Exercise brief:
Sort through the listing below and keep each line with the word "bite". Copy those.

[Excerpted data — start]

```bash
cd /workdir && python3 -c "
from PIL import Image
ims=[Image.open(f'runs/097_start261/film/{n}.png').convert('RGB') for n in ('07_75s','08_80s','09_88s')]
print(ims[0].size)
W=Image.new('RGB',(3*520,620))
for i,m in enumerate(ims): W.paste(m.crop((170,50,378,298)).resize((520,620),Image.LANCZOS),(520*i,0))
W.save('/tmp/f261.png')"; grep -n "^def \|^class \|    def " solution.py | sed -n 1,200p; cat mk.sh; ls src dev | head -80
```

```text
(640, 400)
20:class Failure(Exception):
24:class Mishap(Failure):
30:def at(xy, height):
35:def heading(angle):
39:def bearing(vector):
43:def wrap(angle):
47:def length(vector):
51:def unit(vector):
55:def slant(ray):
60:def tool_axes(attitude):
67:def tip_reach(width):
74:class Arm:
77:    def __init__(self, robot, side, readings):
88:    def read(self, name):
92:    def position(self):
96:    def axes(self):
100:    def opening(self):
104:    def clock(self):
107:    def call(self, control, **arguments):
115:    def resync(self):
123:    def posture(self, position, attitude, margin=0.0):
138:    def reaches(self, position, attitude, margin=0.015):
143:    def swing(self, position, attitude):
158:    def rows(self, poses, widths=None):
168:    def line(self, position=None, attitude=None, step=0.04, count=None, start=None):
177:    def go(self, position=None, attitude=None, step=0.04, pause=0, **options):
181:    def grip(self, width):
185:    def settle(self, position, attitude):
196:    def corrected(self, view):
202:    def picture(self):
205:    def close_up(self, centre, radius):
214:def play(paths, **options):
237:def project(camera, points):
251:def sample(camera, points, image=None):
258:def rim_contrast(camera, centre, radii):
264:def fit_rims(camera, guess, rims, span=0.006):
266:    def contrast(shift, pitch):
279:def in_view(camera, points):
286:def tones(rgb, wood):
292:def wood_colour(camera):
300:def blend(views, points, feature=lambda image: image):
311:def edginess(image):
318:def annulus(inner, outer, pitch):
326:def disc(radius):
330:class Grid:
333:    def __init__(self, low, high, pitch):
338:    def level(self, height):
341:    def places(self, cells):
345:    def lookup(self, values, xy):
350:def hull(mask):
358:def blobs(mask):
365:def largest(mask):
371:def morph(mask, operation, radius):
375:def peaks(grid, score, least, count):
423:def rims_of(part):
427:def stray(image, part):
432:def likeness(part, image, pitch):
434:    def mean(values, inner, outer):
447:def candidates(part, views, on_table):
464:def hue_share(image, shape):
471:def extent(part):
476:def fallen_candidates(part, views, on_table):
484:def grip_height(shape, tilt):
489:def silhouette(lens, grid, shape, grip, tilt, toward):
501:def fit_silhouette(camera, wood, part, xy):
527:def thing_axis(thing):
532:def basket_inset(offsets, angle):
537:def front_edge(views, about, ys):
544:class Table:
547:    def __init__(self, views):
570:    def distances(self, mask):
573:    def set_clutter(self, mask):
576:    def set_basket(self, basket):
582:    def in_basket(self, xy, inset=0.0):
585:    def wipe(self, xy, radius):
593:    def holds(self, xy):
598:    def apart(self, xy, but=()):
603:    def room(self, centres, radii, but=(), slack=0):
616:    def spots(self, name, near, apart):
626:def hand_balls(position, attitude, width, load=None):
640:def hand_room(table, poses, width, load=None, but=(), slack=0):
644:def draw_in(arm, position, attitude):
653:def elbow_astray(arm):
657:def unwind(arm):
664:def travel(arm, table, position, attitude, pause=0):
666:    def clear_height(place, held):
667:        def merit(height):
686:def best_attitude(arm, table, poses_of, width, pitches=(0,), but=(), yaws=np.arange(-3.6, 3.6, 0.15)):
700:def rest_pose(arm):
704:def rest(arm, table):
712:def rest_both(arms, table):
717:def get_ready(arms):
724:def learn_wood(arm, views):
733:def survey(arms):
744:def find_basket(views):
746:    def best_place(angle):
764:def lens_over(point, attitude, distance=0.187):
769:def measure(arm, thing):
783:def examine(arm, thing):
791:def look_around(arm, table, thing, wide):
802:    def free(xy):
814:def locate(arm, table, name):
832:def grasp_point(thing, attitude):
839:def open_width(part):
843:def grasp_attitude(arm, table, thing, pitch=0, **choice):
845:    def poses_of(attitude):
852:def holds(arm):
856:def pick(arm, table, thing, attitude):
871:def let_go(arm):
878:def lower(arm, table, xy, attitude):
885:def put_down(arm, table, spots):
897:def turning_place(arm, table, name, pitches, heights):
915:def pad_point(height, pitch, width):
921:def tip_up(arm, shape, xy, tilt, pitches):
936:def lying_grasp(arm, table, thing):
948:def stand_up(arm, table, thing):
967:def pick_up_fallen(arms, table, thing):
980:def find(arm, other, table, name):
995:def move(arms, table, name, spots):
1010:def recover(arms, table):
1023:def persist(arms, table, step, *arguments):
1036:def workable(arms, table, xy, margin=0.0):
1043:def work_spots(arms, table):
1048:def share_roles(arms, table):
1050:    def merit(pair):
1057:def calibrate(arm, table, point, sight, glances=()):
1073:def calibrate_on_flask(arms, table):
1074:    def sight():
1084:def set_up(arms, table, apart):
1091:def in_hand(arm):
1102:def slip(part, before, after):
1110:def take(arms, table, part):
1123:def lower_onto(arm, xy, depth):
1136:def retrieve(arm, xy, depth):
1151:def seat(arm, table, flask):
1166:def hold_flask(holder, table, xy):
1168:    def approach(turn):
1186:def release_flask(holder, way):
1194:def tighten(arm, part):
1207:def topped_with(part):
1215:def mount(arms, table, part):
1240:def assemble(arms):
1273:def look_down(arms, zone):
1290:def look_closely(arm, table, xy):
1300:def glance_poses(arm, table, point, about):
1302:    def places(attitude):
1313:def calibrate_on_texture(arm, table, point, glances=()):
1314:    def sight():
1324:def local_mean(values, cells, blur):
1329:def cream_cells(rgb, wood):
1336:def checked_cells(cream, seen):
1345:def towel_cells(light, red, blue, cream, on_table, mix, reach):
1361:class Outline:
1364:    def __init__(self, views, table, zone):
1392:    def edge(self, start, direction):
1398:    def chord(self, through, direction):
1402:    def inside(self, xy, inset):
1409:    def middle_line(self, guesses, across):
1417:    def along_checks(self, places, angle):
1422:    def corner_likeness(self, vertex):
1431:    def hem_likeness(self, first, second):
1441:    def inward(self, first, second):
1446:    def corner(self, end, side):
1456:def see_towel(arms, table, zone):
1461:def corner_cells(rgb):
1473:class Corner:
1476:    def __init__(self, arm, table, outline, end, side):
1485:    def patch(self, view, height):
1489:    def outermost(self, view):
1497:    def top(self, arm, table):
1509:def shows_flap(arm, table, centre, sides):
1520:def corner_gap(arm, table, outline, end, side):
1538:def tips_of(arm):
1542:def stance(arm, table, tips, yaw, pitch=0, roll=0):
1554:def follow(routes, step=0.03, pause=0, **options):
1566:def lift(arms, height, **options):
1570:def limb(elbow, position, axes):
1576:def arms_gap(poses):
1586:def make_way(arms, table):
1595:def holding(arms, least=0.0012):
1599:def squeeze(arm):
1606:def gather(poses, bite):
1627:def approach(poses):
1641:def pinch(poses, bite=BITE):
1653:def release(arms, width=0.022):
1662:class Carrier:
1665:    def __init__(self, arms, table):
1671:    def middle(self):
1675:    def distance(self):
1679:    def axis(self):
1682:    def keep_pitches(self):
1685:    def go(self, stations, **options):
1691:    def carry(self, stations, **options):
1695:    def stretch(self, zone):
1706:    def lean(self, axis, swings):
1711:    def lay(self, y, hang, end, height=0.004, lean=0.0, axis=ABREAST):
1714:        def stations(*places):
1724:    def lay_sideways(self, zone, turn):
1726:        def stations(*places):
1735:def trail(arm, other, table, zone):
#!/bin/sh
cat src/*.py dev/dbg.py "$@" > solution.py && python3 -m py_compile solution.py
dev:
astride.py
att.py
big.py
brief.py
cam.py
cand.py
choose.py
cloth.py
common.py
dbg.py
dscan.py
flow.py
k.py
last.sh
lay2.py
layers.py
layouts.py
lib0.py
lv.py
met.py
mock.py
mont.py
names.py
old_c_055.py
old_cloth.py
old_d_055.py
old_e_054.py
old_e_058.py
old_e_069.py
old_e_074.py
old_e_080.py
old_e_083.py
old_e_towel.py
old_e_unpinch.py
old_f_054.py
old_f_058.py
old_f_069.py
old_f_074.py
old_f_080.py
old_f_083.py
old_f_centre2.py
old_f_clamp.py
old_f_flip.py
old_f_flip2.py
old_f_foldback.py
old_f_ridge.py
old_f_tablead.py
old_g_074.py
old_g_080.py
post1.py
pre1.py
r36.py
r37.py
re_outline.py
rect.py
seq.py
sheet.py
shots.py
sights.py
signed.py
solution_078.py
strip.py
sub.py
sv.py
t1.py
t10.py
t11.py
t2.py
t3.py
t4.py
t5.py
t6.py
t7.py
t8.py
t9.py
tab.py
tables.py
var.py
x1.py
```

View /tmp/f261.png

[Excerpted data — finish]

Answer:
1606:def gather(poses, bite):
1641:def pinch(poses, bite=BITE):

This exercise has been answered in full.